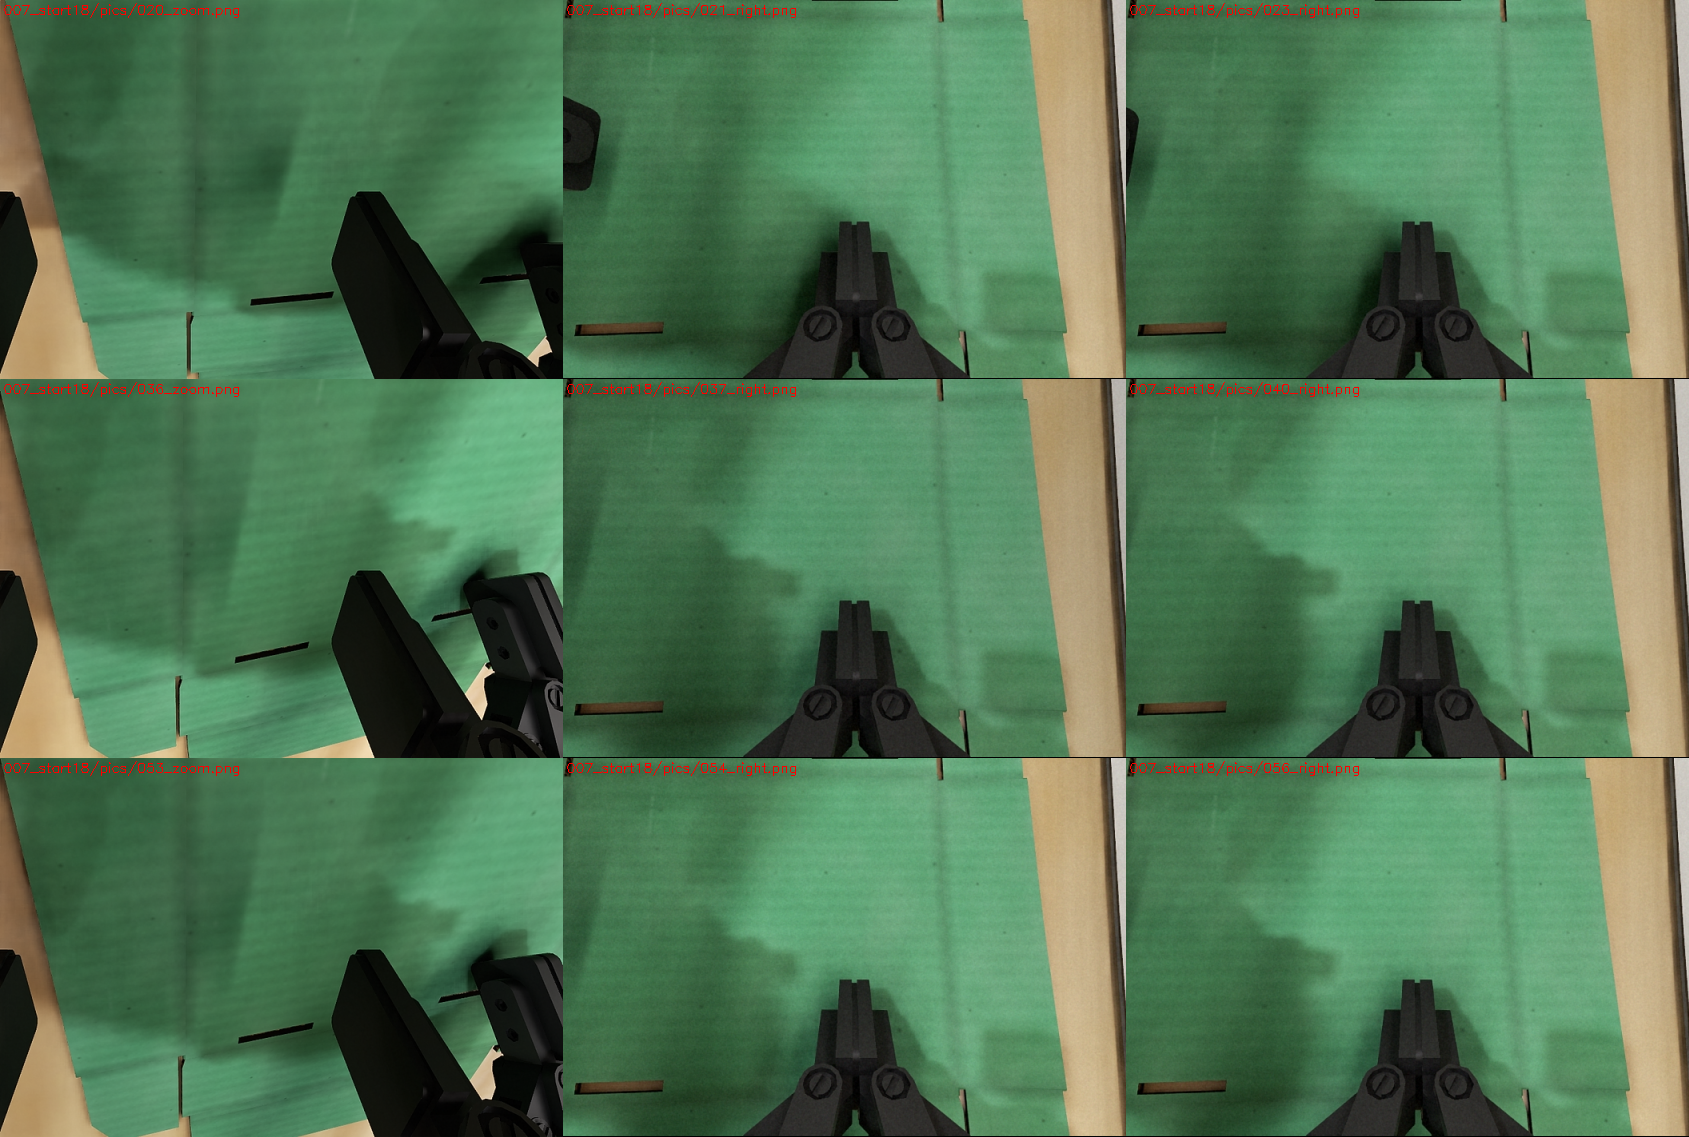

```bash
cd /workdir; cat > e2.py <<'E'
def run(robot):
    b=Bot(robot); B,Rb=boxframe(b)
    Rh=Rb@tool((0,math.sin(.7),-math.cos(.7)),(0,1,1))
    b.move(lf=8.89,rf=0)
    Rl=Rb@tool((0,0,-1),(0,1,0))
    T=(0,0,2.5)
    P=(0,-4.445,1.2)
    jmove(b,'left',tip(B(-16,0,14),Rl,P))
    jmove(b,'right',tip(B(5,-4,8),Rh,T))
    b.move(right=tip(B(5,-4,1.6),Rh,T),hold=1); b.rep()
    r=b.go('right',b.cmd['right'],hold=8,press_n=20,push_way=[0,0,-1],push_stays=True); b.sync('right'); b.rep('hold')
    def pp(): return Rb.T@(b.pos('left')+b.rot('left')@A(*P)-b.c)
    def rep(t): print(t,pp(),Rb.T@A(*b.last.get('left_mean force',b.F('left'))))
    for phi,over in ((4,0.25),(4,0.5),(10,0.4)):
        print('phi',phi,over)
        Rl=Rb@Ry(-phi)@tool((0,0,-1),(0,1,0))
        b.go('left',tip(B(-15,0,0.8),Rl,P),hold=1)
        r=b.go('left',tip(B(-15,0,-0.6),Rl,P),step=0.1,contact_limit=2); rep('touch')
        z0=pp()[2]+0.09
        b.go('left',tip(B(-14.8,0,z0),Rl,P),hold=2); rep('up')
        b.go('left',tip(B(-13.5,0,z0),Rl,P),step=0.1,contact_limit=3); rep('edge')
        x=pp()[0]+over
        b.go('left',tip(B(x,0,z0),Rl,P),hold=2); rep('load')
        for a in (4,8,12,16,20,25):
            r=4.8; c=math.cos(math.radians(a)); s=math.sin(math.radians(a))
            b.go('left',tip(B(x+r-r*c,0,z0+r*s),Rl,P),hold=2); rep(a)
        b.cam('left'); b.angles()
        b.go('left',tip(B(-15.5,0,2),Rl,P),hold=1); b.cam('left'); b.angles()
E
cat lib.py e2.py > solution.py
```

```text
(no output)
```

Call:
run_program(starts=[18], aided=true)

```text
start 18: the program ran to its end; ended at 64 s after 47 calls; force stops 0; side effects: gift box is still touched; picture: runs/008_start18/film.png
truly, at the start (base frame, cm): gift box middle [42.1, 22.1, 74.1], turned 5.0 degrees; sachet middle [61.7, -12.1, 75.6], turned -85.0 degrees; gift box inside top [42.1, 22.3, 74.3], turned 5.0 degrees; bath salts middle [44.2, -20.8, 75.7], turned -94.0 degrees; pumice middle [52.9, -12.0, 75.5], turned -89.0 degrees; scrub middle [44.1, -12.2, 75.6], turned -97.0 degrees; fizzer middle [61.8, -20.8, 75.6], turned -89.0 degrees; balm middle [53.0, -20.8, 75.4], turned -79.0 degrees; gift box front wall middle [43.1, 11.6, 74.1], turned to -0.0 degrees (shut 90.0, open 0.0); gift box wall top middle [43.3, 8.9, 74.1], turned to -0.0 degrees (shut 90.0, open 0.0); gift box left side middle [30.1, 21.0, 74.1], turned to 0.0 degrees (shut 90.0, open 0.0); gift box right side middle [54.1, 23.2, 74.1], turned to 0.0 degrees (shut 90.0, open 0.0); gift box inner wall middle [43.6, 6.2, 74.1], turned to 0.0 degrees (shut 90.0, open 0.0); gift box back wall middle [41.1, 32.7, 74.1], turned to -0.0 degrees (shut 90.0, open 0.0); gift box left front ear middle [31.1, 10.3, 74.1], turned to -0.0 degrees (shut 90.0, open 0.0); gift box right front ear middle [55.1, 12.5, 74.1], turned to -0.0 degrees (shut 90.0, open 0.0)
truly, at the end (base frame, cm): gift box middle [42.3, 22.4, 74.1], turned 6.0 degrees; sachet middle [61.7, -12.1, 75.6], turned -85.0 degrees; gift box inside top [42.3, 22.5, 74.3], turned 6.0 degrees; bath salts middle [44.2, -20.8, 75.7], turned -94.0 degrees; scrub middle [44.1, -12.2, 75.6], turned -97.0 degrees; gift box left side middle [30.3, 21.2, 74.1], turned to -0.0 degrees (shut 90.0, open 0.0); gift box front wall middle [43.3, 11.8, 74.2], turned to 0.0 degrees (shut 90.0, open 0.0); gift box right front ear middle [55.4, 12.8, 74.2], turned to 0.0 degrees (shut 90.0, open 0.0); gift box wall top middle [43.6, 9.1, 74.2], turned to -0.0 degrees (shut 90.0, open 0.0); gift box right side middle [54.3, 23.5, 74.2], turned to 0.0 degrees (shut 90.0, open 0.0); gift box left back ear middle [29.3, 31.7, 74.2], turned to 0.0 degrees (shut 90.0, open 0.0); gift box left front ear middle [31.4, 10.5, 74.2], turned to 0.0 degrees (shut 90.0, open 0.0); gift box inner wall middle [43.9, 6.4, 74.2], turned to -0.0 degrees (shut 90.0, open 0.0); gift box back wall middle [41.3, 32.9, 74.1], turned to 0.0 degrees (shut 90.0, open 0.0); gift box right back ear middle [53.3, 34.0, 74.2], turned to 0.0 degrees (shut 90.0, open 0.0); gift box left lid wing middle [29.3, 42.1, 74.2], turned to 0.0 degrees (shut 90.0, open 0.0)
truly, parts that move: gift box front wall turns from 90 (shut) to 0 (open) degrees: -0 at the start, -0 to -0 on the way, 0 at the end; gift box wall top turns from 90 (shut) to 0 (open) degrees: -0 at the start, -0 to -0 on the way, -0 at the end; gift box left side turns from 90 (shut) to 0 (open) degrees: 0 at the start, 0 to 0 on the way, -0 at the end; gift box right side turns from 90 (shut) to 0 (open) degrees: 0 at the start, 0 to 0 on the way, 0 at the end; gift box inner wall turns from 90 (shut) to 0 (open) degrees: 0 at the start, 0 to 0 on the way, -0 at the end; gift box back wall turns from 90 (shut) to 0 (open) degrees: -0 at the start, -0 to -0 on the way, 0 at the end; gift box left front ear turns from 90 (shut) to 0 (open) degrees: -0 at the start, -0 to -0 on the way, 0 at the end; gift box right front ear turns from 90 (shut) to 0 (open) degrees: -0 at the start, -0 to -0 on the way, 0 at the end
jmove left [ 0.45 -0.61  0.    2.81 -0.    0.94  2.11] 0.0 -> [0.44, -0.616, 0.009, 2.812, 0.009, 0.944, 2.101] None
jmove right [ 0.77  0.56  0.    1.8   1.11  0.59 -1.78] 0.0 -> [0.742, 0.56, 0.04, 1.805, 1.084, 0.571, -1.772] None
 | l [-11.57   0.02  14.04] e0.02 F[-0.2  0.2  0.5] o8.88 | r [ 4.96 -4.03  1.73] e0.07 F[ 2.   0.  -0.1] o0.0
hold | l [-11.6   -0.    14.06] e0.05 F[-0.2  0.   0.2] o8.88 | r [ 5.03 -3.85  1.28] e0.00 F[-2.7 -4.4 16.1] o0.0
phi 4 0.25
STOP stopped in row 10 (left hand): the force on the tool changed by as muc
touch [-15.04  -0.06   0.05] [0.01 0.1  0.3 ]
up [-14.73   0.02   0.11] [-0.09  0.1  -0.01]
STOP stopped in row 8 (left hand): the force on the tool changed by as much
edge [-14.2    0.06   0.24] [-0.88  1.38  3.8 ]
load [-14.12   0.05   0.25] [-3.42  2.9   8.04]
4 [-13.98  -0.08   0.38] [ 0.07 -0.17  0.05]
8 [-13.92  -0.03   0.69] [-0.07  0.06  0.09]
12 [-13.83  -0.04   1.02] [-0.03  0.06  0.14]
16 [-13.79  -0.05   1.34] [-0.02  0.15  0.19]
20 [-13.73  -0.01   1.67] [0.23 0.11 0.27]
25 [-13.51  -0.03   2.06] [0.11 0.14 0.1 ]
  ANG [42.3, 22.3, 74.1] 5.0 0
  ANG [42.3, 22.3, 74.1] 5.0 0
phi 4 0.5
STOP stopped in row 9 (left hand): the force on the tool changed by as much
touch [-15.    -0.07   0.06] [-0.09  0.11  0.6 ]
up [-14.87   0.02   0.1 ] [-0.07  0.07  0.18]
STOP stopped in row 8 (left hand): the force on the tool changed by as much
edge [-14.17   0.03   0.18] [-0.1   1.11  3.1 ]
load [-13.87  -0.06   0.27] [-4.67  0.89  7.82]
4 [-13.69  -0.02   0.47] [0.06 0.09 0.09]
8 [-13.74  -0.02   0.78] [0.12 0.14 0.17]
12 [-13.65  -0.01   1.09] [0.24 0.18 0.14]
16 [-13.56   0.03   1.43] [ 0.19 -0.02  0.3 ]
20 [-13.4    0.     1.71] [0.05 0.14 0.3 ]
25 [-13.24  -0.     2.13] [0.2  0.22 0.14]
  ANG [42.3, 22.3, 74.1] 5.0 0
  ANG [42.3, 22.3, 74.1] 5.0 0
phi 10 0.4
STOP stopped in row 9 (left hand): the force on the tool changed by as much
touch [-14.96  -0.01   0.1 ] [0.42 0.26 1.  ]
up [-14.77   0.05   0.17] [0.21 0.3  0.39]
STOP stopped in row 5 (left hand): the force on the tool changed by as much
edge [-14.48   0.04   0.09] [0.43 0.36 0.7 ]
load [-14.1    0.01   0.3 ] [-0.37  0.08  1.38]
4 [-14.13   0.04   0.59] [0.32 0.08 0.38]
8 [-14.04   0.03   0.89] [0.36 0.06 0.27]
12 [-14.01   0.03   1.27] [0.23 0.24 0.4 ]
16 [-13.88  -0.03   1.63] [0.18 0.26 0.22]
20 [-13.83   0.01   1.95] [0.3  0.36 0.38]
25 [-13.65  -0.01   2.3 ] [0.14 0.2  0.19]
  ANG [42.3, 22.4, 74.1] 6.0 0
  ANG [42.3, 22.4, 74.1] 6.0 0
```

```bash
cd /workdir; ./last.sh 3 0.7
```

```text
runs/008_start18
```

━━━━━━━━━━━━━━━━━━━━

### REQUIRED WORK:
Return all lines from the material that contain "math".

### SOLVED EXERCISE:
    Rh=Rb@tool((0,math.sin(.7),-math.cos(.7)),(0,1,1))
            r=4.8; c=math.cos(math.radians(a)); s=math.sin(math.radians(a))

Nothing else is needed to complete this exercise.